公開中のランキング型サイトで、カテゴリページが単なるカード一覧に見えていないか確認してください。
コード修正前に、現在のSQLまたは取得条件、ORDER BY、表示している順位、順位指標、比較材料、内部詳細ページへの導線、外部公式リンクの扱いを確認してください。
ランキングと呼ぶには、順位、順位を決める指標、その指標に基づく並び順、内部で詳しく確認できる導線が必要です。指標が確認できない場合は、ランキングと断言しないでください。
実装後は、公開HTMLと実画面の両方で、順位、順位指標、内部リンク、詳しく見るボタンが確認できるかを確認し、変更ファイル、触っていないファイル、未確認事項を報告してください。
確認チェックリスト
ランキング改善のチェックでは、見た目、データ根拠、リンク先を分けて確認します。

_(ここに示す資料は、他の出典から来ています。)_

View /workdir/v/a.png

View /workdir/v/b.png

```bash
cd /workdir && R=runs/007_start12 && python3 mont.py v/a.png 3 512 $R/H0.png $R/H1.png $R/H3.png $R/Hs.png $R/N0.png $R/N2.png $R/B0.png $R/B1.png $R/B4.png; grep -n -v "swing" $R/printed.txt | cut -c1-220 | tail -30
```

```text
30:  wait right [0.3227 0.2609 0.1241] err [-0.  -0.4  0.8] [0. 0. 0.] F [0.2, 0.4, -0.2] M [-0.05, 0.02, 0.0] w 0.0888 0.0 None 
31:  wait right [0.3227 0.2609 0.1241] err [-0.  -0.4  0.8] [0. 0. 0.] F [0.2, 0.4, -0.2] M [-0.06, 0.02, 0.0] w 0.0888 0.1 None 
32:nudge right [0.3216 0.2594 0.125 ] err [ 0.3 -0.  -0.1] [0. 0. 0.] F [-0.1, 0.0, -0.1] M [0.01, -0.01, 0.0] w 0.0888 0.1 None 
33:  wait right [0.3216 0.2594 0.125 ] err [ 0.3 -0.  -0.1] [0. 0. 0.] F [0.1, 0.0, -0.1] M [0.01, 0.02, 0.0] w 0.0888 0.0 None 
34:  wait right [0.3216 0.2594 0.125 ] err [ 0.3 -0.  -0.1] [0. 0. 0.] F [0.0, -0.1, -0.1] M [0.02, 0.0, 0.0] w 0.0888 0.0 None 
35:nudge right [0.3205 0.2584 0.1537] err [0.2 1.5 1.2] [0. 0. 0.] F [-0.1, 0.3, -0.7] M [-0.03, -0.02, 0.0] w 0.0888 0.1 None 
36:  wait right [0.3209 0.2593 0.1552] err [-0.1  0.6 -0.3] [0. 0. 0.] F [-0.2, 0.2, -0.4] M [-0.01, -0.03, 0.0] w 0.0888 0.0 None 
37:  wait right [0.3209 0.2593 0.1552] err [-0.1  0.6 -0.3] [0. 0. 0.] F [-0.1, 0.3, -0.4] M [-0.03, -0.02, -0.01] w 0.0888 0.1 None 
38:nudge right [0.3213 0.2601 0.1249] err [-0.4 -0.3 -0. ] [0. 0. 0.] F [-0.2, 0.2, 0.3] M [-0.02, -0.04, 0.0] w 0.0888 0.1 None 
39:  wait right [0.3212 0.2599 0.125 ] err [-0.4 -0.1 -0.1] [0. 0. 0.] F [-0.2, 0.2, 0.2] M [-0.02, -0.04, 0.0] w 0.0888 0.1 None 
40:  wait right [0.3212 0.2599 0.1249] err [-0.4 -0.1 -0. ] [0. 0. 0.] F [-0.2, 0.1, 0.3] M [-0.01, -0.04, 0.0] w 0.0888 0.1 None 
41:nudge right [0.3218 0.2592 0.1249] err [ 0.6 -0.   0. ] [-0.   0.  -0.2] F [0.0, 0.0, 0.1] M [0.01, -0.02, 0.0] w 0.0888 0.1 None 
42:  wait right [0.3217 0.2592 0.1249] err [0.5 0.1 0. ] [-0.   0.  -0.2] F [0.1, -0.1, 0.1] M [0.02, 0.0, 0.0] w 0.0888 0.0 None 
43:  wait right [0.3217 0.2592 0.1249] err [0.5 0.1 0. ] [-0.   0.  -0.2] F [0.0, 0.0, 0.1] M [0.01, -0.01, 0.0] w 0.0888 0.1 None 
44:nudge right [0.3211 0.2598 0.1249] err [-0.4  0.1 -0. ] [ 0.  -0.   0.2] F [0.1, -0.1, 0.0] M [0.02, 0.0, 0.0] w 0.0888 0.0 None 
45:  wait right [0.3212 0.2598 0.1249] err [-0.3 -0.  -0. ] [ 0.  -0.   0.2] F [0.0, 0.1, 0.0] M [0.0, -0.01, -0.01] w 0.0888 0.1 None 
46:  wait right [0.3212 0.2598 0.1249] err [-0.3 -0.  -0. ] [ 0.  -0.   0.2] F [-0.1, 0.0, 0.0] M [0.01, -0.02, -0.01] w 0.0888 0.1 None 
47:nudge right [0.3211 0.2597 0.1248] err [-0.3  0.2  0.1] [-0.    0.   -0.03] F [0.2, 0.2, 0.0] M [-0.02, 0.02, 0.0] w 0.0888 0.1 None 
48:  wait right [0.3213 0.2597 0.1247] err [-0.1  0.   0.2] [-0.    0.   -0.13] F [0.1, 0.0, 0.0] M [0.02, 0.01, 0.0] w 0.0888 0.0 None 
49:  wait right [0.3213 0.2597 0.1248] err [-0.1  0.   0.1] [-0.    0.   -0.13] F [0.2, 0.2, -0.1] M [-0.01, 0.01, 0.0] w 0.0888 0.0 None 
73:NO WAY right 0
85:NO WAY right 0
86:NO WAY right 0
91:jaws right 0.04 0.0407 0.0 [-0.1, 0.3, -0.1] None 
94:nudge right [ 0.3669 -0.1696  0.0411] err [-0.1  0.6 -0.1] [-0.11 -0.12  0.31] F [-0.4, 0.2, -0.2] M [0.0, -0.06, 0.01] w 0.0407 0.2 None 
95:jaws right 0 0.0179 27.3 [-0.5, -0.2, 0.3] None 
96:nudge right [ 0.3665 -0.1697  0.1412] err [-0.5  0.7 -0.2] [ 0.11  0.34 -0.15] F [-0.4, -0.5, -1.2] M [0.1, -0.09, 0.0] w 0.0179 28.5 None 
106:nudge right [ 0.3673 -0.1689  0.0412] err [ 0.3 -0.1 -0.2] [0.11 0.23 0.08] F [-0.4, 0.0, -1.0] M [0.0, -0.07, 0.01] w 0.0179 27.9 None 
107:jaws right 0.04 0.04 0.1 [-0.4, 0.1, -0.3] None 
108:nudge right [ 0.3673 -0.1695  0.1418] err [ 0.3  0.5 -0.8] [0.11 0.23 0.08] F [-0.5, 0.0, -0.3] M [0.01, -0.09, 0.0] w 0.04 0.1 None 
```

どれか一つが欠けると、ランキングとしての意味が弱くなります。
- 現在のSQLまたは取得条件を確認した
- ORDER BYを確認した
- 並び順の根拠を説明できる
- 順位が表示されている
- 順位指標が表示されている
- 比較材料が画面にある
- 表示順と説明が一致している
- サムネイルのリンク先を確認した
- タイトルのリンク先を確認した
- 詳しく見るボタンが内部導線になっている
- 根拠不明なランキング表現をしていない
- 公開HTMLと実画面を確認した
まとめ
ランキング改善で大切なのは、見た目だけをランキング風にすることではありません。順位、順位の根拠、ORDER BY、比較材料、内部詳細ページへの導線がそろって、はじめて読者が比較しやすいページになります。
Codexに任せる時は、「ランキングっぽく」ではなく、「何の指標で並んでいるか」「画面に順位と指標が出ているか」「リンク先が内部詳細ページになっているか」まで指定する必要があります。
人間は、どの指標を採用するか、外部リンクをどの位置に置くか、ランキングと表現してよい根拠があるかを判断します。Codexは調査と実装を補助し、人間は完了条件とページの意味を決める。この役割分担が、ランキング型ページを安全に改善するうえで重要です。
注意書き
この記事は、実際の作業を一般化してまとめた実践ログ型ガイドです。具体的な案件名、内部情報、サーバーパス、秘密情報は掲載していません。
同じ作業でも、サイト構成、利用しているCMSやHTML構成、公開環境、GitHub運用の有無によって確認すべき点は変わります。実作業の前には、対象ファイル、触らないファイル、停止条件、確認項目を決めたうえで進めてください。